75% of Queens Residents Support Queensway Park Proposal

The first poll of Queens residents about the proposed QueensWay park shows 75% support for the project, The Trust for Public Land announced Tuesday.

"Queens is one of the most diverse communities in the nation and the fact that seventy-five percent of the residents who live there support the QueensWay is extraordinary," said Marc Matsil, The Trust for Public Land's New York State director.

The project would turn a 3.5 mile portion of the abandoned rail line into an elevated pedestrian and bicycle pathway and park connecting the Queens communities of Rego Park, Forest Hills, Richmond Hill, Woodhaven, and Ozone Park to Forest Park.

The poll shows that 75 % of adults in Queens support the park, while just 10% oppose it and 15% are undecided.

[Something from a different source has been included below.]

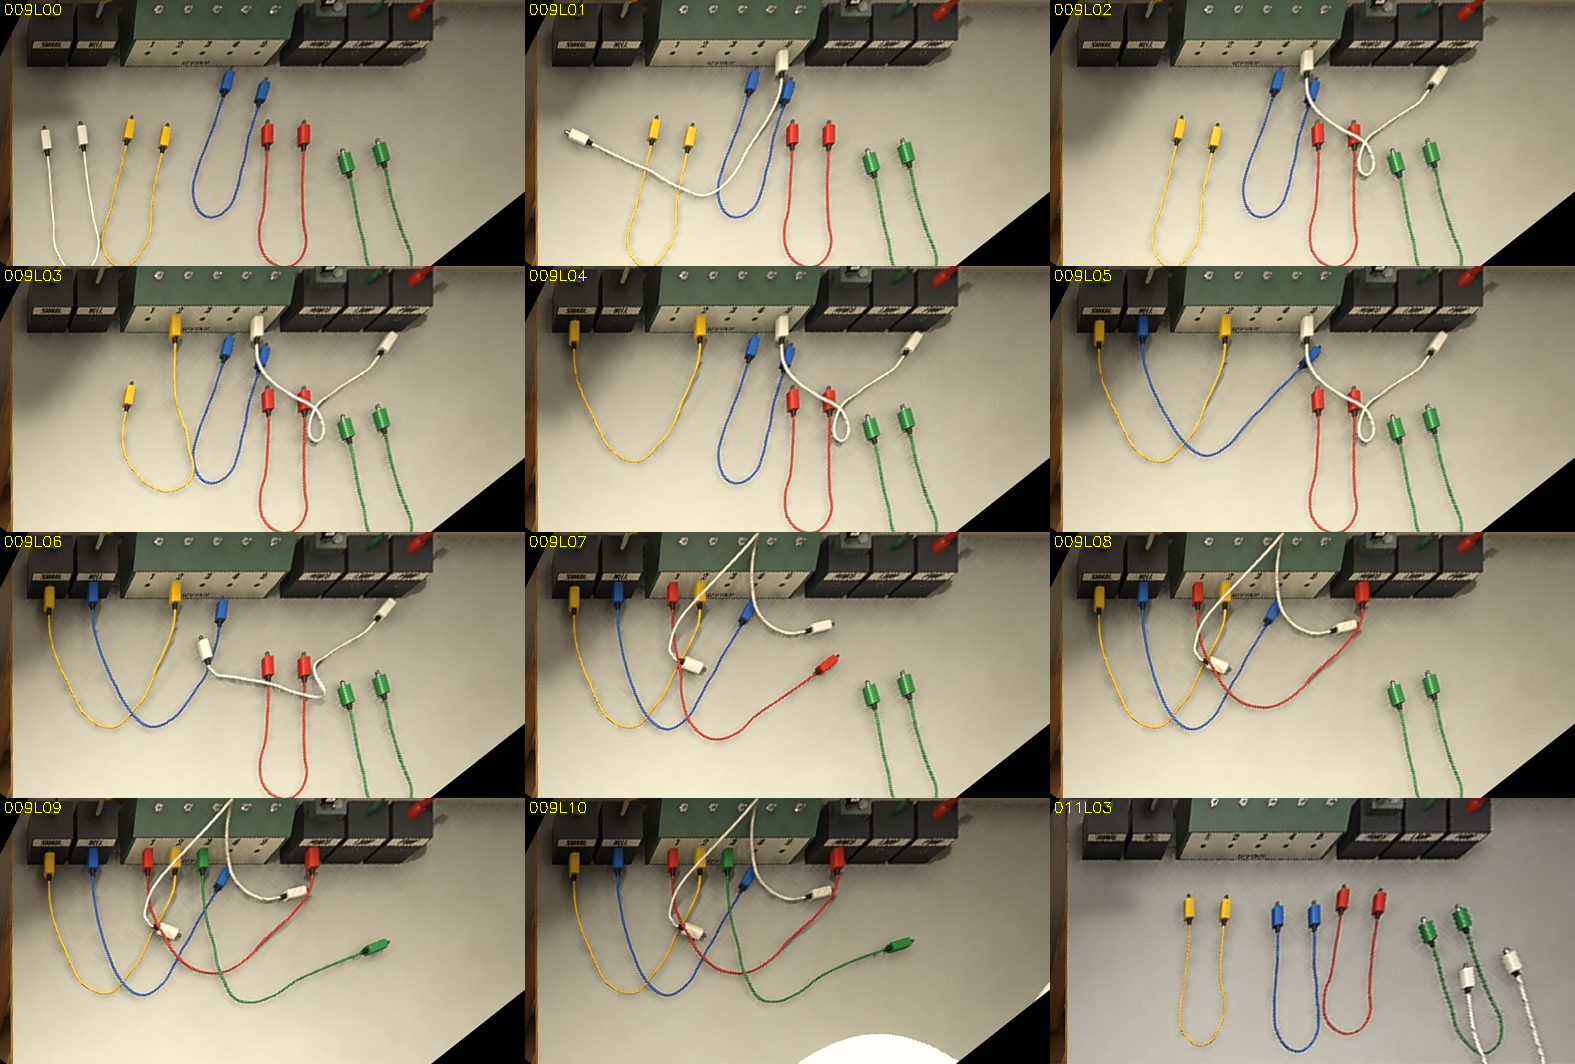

"The research is clear that this is something the people of Queens want," said Scott Kotchko, senior vice president at Whitman Insight Strategies, the independent research firm that conducted the poll. "Quality of life in the outer boroughs of New York City, especially in Queens, has always been a key issue. It is one of the many reasons why residents choose to live there. This poll shows that the QueensWay project directly addresses the public need for more open space."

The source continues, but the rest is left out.